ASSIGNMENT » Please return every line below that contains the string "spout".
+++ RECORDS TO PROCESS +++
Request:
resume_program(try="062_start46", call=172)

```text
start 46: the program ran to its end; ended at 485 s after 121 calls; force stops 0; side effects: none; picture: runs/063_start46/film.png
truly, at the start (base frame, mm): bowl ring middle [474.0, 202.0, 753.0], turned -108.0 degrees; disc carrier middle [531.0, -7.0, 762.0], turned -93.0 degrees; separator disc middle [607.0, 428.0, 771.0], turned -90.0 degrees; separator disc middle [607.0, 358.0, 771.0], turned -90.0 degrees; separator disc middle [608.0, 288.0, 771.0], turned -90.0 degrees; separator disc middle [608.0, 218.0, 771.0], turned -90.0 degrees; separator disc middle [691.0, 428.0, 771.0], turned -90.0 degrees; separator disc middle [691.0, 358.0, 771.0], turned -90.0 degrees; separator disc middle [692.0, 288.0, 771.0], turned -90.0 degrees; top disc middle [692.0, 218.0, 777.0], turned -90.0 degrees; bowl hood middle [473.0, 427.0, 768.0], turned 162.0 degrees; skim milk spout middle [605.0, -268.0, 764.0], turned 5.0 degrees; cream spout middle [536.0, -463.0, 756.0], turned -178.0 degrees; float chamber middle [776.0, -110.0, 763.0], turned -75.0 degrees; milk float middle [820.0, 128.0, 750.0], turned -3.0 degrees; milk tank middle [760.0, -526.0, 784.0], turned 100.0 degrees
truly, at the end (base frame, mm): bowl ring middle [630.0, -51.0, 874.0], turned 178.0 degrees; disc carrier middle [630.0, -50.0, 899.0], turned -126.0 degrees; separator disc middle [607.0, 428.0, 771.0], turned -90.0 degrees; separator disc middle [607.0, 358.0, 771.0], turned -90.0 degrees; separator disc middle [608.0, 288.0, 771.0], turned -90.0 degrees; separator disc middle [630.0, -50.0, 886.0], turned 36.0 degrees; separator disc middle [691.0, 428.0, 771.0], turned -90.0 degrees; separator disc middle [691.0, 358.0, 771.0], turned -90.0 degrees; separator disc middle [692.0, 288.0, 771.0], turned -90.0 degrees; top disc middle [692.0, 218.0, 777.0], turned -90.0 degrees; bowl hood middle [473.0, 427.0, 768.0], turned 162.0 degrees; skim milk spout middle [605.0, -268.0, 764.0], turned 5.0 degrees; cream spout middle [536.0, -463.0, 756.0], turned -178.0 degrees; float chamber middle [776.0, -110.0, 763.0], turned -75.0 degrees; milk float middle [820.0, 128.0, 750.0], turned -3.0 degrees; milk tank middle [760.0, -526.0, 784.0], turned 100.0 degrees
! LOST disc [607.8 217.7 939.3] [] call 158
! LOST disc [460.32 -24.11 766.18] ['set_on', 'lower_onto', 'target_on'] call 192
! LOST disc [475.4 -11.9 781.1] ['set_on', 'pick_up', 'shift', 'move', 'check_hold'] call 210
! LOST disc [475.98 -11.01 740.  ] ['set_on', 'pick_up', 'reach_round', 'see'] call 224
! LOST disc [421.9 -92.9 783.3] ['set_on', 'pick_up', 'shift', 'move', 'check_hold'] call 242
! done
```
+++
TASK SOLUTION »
truly, at the start (base frame, mm): bowl ring middle [474.0, 202.0, 753.0], turned -108.0 degrees; disc carrier middle [531.0, -7.0, 762.0], turned -93.0 degrees; separator disc middle [607.0, 428.0, 771.0], turned -90.0 degrees; separator disc middle [607.0, 358.0, 771.0], turned -90.0 degrees; separator disc middle [608.0, 288.0, 771.0], turned -90.0 degrees; separator disc middle [608.0, 218.0, 771.0], turned -90.0 degrees; separator disc middle [691.0, 428.0, 771.0], turned -90.0 degrees; separator disc middle [691.0, 358.0, 771.0], turned -90.0 degrees; separator disc middle [692.0, 288.0, 771.0], turned -90.0 degrees; top disc middle [692.0, 218.0, 777.0], turned -90.0 degrees; bowl hood middle [473.0, 427.0, 768.0], turned 162.0 degrees; skim milk spout middle [605.0, -268.0, 764.0], turned 5.0 degrees; cream spout middle [536.0, -463.0, 756.0], turned -178.0 degrees; float chamber middle [776.0, -110.0, 763.0], turned -75.0 degrees; milk float middle [820.0, 128.0, 750.0], turned -3.0 degrees; milk tank middle [760.0, -526.0, 784.0], turned 100.0 degrees
truly, at the end (base frame, mm): bowl ring middle [630.0, -51.0, 874.0], turned 178.0 degrees; disc carrier middle [630.0, -50.0, 899.0], turned -126.0 degrees; separator disc middle [607.0, 428.0, 771.0], turned -90.0 degrees; separator disc middle [607.0, 358.0, 771.0], turned -90.0 degrees; separator disc middle [608.0, 288.0, 771.0], turned -90.0 degrees; separator disc middle [630.0, -50.0, 886.0], turned 36.0 degrees; separator disc middle [691.0, 428.0, 771.0], turned -90.0 degrees; separator disc middle [691.0, 358.0, 771.0], turned -90.0 degrees; separator disc middle [692.0, 288.0, 771.0], turned -90.0 degrees; top disc middle [692.0, 218.0, 777.0], turned -90.0 degrees; bowl hood middle [473.0, 427.0, 768.0], turned 162.0 degrees; skim milk spout middle [605.0, -268.0, 764.0], turned 5.0 degrees; cream spout middle [536.0, -463.0, 756.0], turned -178.0 degrees; float chamber middle [776.0, -110.0, 763.0], turned -75.0 degrees; milk float middle [820.0, 128.0, 750.0], turned -3.0 degrees; milk tank middle [760.0, -526.0, 784.0], turned 100.0 degrees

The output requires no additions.